AI insights
The Insights tab has two halves. Your ratings are counted the moment the page opens. An analysis is the other half: it reads every written response at once and hands back what they add up to — the mood, the topics that keep recurring, and what to do about them.
Ratings at a glance
If your study opens with a quick rating, the top of the tab already shows what those ratings came to. Nothing to generate and nothing to wait for — it is counted from the responses you have, and it updates as more arrive.
Each rating type is summed up the way that type is normally read, with the full breakdown underneath so you can see where the answers actually landed:
- The share that came back positive, and the up / down counts behind it.
- The average out of your scale’s top, plus how many picked each number. Your own end labels sit against the top and bottom rows.
- The Net Promoter Score — the percentage of promoters (9–10) minus the percentage of detractors (0–6) — with promoters, passives and detractors split out and every score from 0 to 10 listed.
- The average, with each face and how often it was picked.
Ratings are never AI
These are counts, not judgement. They come straight from what people tapped, so they cost nothing and cannot be wrong about your data.
Generating an analysis
Open the study’s Insights tab and generate. It takes a few seconds. You need at least one written response — rating-only entries carry no words, so they are not part of the AI analysis, though they do count towards the rating summary above it and on your dashboard.
How many responses is enough?
A dozen written conversations already surface real patterns. An analysis covers up to the 200 most recent written responses; past that, the report says so at the bottom.
The report is written in the study’s language. If your visitors and your team don’t share one, turn on Write insights in another languagein the study’s Setup: the interviews stay in the visitors’ language and the summary, topics and actions come back in yours. Customer quotes are the exception — they are never translated, so what you read between quotation marks is always what the person actually typed.
What you get
A row of plain counts sits at the top — total responses, how many completed, the average number of answers per response, and the date range they were collected over. Those, like the rating summary under them, are measured rather than written by the AI. Below them comes the report itself.
- The headline in one sentence, then three to five takeaways you can scan, plus an overall sentiment and the positive / neutral / negative split as a bar. Read this first: it is the answer to “how did it go?”
- The recurring topics, each with how many responses hit it, a sentiment, and a representative quote. Open a topic to read the actual conversations behind it — clicking through jumps you straight to the matching line in a transcript.

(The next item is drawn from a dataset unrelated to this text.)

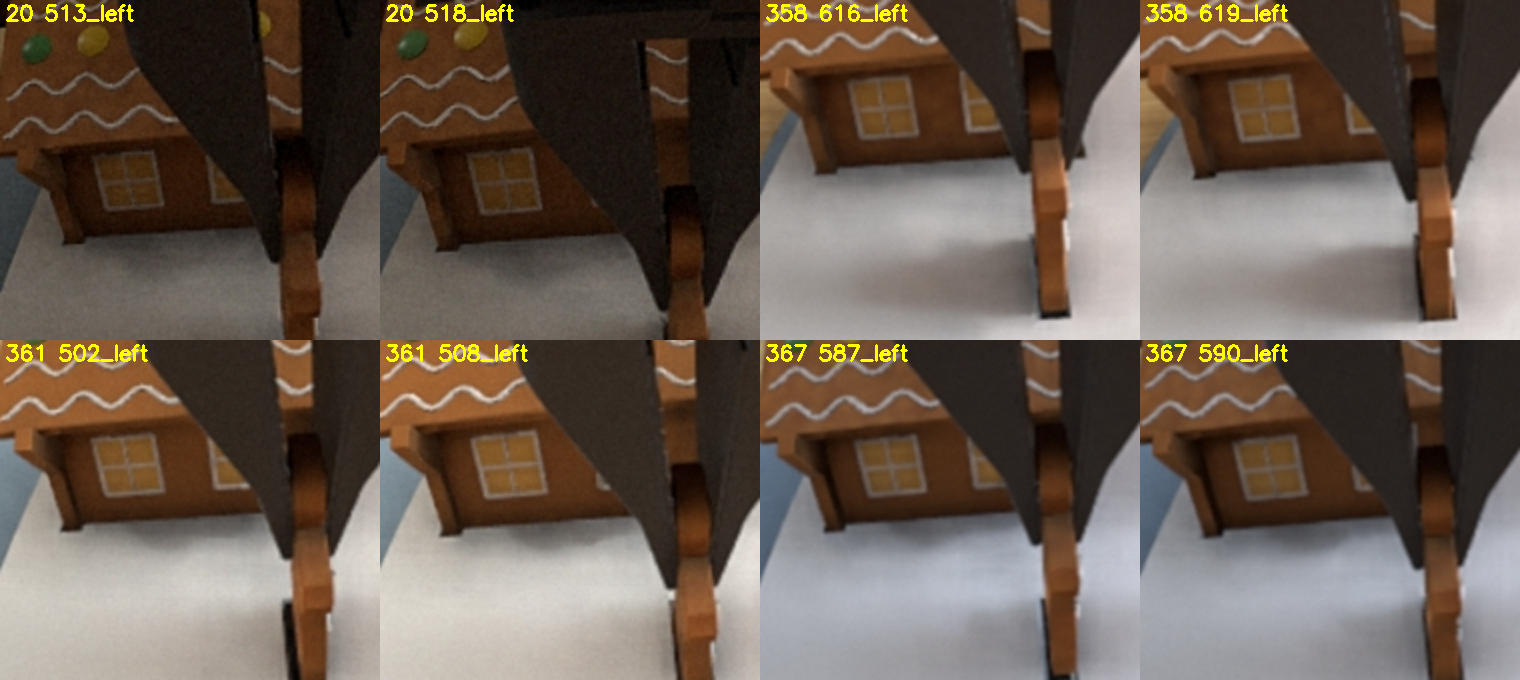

- Concrete things to change, each marked high, medium or low priority. This is the part to bring to a planning conversation.
- What the responses suggest you still do not know — usually a good starting point for the next study.
Versions
Each run is saved rather than replacing the last one, so you can regenerate whenever new responses arrive and still look back at what you were reading a month ago.
- Every analysis is stamped with when it ran and how many responses it covered.
- Once there is more than one, a row of version pills lets you switch between them; the newest is marked Latest.
- When responses have come in since the latest run, the report says how many are new — your cue to regenerate.
- Delete this analysis removes that one version. The responses it was built from are untouched.
Reading it well
- Topics tell you what repeats. A single vivid complaint can still matter — open the topic and read the quotes rather than trusting the counts alone.
- The analysis only knows what people typed into this study. If the summary feels thin, the fix is usually a sharper goal or more context on the study itself, not another run.
- Regenerating after a batch of new responses is cheap and often changes the ranking — priorities move as the sample grows.